S’ils étaient présentés comme des organisateurs de réception dans une célèbre publicité des années 1990, les ambassadeurs ont avant tout un rôle politique et économique clé dans les relations internationales.
Mais un séisme a secoué le monde de la diplomatie française avec la parution au Journal officiel d’un décret le dimanche 17 avril, qui a scandalisé de nombreuses personnalités sur les réseaux sociaux, dont les candidats à l’élection présidentielle Jean-Luc Mélenchon et Marine Le Pen, mais également Ségolène Royal, Eric Ciotti ou d’anciens diplomates, comme Gérard Araud ex-ambassadeur de France aux Etats-Unis (2014-2019).
« Journal officiel : suppression du corps diplomatique.
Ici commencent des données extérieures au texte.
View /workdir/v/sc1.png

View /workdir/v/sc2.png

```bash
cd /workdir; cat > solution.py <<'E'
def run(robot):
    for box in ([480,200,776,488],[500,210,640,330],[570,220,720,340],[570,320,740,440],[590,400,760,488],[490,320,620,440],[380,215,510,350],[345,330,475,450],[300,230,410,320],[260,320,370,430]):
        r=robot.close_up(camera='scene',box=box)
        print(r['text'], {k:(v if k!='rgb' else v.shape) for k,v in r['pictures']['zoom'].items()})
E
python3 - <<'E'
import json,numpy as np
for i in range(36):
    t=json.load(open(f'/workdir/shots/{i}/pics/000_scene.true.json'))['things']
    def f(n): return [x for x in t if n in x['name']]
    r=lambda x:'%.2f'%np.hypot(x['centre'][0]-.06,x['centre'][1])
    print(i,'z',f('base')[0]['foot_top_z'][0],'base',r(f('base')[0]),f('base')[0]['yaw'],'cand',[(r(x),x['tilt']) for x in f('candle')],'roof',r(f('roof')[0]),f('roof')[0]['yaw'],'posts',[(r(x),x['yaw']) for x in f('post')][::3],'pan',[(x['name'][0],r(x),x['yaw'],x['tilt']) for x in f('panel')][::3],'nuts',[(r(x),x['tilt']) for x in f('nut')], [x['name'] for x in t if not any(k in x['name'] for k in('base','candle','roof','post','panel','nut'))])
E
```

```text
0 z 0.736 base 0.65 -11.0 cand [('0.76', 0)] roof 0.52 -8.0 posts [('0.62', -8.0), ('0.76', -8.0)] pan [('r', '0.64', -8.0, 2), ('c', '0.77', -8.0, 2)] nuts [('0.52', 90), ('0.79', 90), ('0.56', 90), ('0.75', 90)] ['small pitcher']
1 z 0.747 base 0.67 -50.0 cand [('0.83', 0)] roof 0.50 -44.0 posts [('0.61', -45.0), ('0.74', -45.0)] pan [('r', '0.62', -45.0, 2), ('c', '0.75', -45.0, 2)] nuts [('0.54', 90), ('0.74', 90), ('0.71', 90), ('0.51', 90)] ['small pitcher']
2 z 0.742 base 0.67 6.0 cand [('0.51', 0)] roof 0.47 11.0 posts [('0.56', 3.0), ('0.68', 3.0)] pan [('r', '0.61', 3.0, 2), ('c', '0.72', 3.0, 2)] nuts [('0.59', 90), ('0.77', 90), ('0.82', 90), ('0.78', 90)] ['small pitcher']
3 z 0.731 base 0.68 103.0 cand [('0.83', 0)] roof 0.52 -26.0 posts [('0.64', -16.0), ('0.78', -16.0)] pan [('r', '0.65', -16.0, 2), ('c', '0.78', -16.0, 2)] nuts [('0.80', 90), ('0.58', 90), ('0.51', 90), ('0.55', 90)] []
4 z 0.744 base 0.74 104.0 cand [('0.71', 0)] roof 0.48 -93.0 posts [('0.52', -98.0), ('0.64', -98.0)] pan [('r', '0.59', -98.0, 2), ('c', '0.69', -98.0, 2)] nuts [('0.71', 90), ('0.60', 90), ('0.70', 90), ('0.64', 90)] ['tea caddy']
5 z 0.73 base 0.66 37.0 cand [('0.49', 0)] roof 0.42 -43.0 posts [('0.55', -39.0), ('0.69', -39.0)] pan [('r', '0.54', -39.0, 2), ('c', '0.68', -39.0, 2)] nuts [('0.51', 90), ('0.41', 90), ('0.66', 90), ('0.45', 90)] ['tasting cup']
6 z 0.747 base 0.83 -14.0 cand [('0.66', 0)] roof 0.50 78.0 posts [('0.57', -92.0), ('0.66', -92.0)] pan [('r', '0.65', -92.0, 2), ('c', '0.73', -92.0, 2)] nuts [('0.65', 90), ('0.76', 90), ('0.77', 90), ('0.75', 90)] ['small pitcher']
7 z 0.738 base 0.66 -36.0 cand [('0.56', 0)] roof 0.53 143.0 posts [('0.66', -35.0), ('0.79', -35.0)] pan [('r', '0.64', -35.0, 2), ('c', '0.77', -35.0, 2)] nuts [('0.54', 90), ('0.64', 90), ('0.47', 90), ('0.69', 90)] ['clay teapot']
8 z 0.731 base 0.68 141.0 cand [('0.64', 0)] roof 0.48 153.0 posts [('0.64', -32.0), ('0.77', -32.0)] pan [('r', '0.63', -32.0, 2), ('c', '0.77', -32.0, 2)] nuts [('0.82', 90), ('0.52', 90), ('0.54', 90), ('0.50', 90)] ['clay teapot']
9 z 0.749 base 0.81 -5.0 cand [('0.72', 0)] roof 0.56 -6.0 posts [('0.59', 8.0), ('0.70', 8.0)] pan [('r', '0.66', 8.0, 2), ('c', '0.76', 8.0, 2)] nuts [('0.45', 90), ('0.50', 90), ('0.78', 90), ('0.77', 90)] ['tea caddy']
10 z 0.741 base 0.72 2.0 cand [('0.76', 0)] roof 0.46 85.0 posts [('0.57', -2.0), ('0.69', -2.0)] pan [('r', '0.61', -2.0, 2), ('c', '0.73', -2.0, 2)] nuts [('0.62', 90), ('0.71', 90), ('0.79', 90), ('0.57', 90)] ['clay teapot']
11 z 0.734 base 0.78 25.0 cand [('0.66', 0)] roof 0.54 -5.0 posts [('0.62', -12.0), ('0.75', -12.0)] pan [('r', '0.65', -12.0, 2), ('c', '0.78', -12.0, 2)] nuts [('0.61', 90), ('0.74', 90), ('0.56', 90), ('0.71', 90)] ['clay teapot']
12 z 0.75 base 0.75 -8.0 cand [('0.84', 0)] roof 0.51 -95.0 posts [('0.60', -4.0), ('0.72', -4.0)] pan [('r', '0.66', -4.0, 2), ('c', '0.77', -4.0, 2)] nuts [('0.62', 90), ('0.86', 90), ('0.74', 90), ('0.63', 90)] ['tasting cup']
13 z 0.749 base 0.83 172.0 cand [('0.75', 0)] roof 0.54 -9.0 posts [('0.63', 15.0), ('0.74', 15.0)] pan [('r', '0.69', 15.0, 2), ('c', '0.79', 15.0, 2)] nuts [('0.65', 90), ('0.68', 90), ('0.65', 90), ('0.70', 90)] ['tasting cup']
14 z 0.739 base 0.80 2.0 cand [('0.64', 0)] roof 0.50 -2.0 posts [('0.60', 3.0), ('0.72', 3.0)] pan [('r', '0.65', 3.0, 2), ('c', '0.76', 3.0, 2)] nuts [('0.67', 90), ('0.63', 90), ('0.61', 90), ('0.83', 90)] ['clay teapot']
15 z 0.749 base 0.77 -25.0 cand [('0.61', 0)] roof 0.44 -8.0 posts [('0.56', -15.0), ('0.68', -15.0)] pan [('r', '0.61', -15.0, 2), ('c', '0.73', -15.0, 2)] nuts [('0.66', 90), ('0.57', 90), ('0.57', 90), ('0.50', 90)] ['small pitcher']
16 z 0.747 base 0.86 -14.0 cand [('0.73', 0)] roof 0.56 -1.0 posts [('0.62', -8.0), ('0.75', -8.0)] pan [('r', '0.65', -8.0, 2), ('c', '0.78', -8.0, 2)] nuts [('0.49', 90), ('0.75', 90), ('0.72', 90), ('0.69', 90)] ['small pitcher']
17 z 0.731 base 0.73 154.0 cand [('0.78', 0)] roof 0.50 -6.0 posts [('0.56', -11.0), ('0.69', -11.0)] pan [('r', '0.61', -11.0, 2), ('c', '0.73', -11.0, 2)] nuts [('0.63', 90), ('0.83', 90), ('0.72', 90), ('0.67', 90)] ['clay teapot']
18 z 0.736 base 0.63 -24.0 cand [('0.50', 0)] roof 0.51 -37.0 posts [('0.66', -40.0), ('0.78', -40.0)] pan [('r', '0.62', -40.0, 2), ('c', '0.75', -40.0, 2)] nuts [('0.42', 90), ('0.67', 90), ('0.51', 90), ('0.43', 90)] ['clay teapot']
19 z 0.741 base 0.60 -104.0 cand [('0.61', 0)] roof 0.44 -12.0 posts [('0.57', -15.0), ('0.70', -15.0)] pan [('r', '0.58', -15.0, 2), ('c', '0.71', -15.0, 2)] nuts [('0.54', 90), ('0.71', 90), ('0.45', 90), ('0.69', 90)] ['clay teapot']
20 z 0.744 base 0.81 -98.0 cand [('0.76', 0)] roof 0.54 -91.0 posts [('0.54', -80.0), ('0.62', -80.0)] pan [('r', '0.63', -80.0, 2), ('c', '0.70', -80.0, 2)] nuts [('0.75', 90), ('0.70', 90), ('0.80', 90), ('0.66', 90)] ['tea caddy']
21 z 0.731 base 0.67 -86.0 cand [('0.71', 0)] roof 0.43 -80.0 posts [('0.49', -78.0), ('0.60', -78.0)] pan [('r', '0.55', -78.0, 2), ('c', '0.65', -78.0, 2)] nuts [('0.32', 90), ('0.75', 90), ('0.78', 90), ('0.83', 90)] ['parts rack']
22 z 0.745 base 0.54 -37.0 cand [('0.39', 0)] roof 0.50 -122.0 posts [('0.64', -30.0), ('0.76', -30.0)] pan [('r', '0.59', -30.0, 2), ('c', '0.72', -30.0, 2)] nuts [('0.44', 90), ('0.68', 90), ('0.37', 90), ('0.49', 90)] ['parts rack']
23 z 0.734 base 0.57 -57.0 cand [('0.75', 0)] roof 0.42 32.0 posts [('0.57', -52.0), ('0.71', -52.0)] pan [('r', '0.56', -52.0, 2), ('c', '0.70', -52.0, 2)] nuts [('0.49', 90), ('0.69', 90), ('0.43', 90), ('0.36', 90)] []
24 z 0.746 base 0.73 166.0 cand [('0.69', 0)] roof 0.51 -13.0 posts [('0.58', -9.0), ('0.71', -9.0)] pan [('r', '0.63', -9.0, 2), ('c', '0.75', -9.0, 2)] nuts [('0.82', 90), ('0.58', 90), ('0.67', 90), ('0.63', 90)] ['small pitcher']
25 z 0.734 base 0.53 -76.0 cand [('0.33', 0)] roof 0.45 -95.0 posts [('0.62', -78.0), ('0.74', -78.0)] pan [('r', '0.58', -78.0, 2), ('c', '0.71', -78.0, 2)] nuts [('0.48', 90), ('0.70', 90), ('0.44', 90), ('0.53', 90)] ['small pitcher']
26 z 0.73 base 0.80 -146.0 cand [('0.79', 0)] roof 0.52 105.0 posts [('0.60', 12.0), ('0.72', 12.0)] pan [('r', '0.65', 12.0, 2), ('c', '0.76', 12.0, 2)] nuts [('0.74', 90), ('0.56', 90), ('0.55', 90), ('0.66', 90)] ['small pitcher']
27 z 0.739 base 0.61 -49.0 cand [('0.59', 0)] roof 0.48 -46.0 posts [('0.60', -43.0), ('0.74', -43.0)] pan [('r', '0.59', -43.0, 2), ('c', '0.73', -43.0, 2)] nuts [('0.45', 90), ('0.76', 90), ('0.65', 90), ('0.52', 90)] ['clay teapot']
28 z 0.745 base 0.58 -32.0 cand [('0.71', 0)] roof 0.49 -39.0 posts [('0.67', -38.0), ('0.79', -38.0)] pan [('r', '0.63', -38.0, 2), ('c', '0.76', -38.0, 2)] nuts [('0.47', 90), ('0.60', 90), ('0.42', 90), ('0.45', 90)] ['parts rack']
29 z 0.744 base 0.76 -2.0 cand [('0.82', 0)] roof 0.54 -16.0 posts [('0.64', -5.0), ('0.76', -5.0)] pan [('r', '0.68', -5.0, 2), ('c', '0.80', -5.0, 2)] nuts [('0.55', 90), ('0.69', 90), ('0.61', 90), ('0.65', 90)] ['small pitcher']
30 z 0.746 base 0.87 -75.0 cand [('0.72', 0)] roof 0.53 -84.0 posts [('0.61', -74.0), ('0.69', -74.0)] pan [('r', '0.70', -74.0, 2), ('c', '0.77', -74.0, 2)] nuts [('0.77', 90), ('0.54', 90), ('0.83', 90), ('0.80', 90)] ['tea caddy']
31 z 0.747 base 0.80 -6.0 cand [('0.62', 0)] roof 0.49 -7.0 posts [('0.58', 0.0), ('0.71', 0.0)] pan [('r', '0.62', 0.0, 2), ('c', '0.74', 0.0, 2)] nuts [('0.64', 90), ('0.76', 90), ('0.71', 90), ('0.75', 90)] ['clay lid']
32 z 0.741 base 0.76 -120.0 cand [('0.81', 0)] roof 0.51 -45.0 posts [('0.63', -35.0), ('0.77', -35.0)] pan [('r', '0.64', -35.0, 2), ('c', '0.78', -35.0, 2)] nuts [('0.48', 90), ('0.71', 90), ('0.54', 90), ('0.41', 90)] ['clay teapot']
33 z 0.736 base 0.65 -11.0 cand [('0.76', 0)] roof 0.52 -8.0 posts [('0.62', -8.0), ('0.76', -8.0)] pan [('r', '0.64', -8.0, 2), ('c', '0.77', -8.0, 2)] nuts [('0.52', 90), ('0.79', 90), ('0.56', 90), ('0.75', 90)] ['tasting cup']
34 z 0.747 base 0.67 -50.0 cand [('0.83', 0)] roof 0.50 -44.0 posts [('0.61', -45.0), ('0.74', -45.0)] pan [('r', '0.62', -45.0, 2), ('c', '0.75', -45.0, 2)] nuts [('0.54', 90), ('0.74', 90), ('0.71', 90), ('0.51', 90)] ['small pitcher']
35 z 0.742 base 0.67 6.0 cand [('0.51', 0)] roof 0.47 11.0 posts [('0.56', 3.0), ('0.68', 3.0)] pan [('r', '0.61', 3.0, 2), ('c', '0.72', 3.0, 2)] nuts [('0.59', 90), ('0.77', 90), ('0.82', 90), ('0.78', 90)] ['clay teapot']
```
La France voit détruire au bout de plusieurs siècles son réseau diplomatique. Le 2e du monde. Les copains de promo vont pouvoir être nommés. Immense tristesse », s’indigne ainsi le candidat de la France insoumise. Pour mieux comprendre ce qui se passe, 20 Minutes fait le point.
FAKE OFF
Formés à (feue) l’ENA (remplacée par l’Institut national du service public depuis le 1er janvier 2022), les diplomates sont des hauts fonctionnaires qui relèvent du ministère des Affaires étrangères. Ils accomplissent généralement l’intégralité de leur carrière dans cette voie et forment le corps diplomatique. Mais le décret n° 2022-561 du 16 avril 2022, dernière étape de la réforme de la haute fonction publique promise par Emmanuel Macron en 2017, signe la « mise en extinction des corps des conseillers des affaires étrangères et des ministres plénipotentiaires ».
La « mise en extinction des corps » signifie qu’aucun recrutement ne sera plus effectué. Aussi, les diplomates vont perdre leur statut et devenir « administrateurs d’Etat », un statut « à vocation interministérielle » créé par le décret n°2021-1550 du 1er décembre 2021, au même titre que les préfets, sous-préfets ou encore les inspecteurs des finances.
Qu’est-ce que ça change ?
Le statut d’administrateur d’Etat est une révolution chez les hauts fonctionnaires. Auparavant, lorsqu’un diplômé sortait de l’ENA, il choisissait, en fonction de son classement, une voie vers laquelle diriger sa carrière, un choix quasi définitif : les ministères, un service d’inspection, le Conseil d’Etat, la Cour des comptes, la justice administrative, etc. Choisir le ministère des Affaires étrangères était la voie qui menait à la diplomatie et éventuellement au poste d’ambassadeur. Avec toute une carrière au Quai d’Orsay, les diplomates étaient de véritables professionnels, aguerris et les nominations étaient faites par le président de la République en Conseil des ministres, en fonction de l’expérience et du grade dans la hiérarchie du diplomate.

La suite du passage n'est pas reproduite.